An alternative metric, Octane Index (OI), was proposed by Kalghatgi in 2001 [20], [21] to characterize a fuel’s actual anti-knock quality in modern engines. As given by Eq. (1), OI is a linear combination of the RON and MON. K is a weighting factor that is primarily dependent on engine design and engine operating conditions. For example, the anti-knock index (AKI) used in North America approximates the OI by evenly weighting the RON and MON to a fuel’s actual anti-knock quality (K = 0.5). The OI concept therefore generally reflects a fuel’s knock resistance relative to its RON and MON ratings. A more commonly used expression for OI is given by Eq. (2), where S is the octane sensitivity. For an octane sensitive fuel (S greater than 0), its OI can be larger than the RON (when K less than 0), or smaller than the MON (when K greater than 1), or in between, depending on the engine operation conditions. For PRFs, the OI always equals the RON and MON because S = 0. Although K is irrelevant in this case, PRFs provide a valuable reference for K determination, as shown later.

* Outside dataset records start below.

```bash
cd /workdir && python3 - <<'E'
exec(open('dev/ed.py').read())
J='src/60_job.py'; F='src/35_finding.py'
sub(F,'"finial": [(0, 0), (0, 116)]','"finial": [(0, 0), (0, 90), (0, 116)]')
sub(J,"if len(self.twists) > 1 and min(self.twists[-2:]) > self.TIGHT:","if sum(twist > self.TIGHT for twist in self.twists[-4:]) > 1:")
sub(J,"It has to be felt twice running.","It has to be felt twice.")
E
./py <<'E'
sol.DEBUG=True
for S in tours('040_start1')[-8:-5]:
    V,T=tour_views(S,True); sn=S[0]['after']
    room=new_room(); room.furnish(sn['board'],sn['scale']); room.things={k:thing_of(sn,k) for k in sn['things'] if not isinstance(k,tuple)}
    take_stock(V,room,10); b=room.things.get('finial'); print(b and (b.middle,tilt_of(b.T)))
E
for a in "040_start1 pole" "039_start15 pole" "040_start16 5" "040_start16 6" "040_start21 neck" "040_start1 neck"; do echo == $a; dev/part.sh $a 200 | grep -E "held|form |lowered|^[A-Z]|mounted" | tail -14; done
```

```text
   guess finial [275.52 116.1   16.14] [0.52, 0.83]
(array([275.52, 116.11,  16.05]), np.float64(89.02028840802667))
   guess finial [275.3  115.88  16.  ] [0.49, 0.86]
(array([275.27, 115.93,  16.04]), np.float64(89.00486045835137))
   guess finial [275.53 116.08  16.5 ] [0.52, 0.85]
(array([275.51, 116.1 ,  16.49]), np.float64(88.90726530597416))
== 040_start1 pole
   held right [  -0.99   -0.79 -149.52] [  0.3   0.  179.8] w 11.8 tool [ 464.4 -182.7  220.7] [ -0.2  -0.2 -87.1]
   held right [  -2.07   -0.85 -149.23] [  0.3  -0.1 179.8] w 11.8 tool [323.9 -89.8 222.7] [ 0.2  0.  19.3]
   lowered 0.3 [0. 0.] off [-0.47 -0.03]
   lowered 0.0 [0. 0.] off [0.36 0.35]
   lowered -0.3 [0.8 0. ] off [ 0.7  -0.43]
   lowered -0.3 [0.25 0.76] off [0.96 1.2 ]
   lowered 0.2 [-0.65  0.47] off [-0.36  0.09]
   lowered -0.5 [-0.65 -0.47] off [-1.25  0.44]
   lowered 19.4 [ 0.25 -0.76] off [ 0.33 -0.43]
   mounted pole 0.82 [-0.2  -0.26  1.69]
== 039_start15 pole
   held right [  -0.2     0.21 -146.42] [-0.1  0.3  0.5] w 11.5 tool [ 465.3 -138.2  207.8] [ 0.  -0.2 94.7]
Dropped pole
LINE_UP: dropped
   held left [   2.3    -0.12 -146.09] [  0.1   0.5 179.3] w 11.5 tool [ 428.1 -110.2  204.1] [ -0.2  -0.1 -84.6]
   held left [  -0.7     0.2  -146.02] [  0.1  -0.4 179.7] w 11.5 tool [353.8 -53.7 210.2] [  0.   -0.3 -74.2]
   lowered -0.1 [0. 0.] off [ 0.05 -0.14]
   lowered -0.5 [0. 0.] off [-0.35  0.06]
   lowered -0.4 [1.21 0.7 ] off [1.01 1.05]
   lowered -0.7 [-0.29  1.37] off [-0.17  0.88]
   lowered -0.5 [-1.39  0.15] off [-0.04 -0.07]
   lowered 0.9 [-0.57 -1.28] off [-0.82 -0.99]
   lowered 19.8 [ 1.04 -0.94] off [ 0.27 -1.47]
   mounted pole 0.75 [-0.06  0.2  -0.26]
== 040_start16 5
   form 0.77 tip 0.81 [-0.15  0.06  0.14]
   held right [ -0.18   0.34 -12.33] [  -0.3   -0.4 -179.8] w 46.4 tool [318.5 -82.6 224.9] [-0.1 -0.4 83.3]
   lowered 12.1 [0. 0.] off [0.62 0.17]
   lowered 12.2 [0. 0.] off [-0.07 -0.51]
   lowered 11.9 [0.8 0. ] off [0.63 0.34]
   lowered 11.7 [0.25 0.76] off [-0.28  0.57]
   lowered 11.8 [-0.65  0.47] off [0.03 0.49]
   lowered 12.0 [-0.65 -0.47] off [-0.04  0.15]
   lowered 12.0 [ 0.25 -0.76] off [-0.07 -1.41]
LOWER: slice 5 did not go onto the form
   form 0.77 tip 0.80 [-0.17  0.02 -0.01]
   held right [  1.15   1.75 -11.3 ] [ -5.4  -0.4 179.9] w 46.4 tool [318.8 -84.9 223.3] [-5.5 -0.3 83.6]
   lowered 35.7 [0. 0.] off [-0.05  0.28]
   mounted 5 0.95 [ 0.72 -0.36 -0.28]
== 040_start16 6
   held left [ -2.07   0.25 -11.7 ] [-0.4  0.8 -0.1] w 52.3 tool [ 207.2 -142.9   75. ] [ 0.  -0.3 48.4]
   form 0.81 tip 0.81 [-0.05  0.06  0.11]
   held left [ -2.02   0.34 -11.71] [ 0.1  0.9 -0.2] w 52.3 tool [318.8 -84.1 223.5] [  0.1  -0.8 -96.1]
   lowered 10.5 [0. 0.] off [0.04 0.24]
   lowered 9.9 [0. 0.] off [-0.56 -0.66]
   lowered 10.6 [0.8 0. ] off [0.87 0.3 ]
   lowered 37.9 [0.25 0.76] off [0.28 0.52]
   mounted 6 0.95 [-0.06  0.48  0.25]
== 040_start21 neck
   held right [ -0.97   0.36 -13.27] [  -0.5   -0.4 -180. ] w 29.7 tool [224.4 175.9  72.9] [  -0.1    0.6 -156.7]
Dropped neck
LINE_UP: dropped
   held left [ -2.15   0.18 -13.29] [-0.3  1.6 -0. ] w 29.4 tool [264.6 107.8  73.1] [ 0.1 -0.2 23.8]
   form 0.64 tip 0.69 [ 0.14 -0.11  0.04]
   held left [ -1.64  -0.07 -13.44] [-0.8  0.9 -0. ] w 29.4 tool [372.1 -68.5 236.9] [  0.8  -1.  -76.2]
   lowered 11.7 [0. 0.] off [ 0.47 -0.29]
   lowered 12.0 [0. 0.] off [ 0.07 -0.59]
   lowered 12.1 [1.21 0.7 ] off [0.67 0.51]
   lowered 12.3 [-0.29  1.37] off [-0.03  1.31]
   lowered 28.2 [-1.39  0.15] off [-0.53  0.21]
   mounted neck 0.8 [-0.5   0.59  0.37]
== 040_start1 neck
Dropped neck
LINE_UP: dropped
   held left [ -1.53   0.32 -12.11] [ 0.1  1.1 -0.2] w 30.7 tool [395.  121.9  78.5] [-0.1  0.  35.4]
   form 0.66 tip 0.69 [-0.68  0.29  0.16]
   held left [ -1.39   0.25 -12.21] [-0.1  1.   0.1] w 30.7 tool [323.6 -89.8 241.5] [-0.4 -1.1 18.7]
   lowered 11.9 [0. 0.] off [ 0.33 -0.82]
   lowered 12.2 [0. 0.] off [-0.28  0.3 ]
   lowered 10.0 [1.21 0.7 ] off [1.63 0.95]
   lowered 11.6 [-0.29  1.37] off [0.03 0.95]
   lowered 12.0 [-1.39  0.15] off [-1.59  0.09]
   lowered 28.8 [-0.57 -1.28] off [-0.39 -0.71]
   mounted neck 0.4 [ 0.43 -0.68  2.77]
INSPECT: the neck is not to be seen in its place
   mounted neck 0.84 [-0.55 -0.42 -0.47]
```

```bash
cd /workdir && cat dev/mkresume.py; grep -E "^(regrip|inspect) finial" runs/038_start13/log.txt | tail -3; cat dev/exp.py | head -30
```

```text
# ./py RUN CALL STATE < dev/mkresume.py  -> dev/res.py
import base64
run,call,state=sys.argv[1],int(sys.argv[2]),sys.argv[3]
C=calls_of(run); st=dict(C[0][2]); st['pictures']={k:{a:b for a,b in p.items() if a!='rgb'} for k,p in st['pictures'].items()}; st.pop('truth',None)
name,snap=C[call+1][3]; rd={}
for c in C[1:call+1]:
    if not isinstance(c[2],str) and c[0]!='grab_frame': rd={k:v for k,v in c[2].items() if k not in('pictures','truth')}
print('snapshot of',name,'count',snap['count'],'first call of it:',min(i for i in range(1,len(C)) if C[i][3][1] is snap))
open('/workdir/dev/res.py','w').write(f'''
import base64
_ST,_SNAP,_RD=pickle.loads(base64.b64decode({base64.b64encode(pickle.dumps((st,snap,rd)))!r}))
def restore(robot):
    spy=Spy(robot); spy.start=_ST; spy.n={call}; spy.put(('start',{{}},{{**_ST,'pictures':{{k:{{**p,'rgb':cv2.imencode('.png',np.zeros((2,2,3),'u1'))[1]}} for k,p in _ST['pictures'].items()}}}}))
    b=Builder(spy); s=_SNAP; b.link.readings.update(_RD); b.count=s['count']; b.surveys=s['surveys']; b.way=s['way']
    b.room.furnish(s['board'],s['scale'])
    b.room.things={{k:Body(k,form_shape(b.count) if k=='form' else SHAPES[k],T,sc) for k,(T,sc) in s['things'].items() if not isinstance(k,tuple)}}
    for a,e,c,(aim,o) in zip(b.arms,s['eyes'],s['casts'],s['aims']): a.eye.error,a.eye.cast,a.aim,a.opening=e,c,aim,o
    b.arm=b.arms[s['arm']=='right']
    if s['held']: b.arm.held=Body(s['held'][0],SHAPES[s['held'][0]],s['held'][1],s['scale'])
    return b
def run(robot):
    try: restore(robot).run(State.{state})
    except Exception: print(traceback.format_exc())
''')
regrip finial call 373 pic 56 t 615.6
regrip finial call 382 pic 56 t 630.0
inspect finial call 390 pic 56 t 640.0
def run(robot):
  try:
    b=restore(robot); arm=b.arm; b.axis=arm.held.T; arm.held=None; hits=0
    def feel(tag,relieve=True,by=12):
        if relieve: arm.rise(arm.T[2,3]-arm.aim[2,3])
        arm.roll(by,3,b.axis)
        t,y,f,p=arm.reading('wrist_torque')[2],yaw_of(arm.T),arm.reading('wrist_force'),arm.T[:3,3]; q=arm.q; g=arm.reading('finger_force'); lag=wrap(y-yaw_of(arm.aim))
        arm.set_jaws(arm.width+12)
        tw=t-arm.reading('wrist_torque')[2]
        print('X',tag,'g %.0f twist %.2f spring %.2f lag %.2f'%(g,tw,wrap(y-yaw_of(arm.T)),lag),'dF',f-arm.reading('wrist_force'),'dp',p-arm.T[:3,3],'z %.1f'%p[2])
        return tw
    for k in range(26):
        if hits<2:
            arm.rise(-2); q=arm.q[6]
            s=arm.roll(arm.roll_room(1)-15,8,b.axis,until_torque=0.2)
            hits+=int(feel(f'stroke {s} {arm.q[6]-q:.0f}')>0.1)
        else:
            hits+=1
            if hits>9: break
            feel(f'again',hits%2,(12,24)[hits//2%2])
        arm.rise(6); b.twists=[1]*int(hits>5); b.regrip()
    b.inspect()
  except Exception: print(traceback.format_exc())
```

$$\mathit{OI}=\left(1-K\right)\bullet RON+K\bullet MON$$

$$\mathit{OI}=RON-K\bullet S$$

In principle, K can be used to quantify the relative significance of the RON and MON to SI engine combustion. For example, when K is greater than 0.5, the MON is more important than the RON, and the higher the MON, the stronger the knock resistance is (at that operating condition in that engine); however, when K is negative, a higher MON causes a lower OI. Indeed, previous studies in modern SI engines showed that K was negative at most high-load conditions and therefore concluded that fuels of lower MON were advantageous [15], [16], [17], [21], [22], [23]. However, in practical driving, engines primarily operate at part loads, and recent studies found that K could be positive at part-load, knock-limited conditions [24], [25]. Therefore, further study is needed to determine K over a wide range of conditions in modern SI engines.

The objective of this work, therefore, is to determine K values in the Octane Index model over the full operation map of a modern GTDI engine, including severe operating conditions that involve high intake air and/or high coolant temperatures. A novel fuel blending system is developed to continuously prepare and supply PRF mixtures of the needed composition in real time to match the anti-knock performance of a 92 RON/83 MON gasoline, from which the K of each condition is determined. The obtained K dataset is used to generate a contour map of K overlaid on the engine operation map. The comprehensive dataset also enables statistical analysis for potential correlations between K and the end gas states, of which fundamental understanding is currently lacking.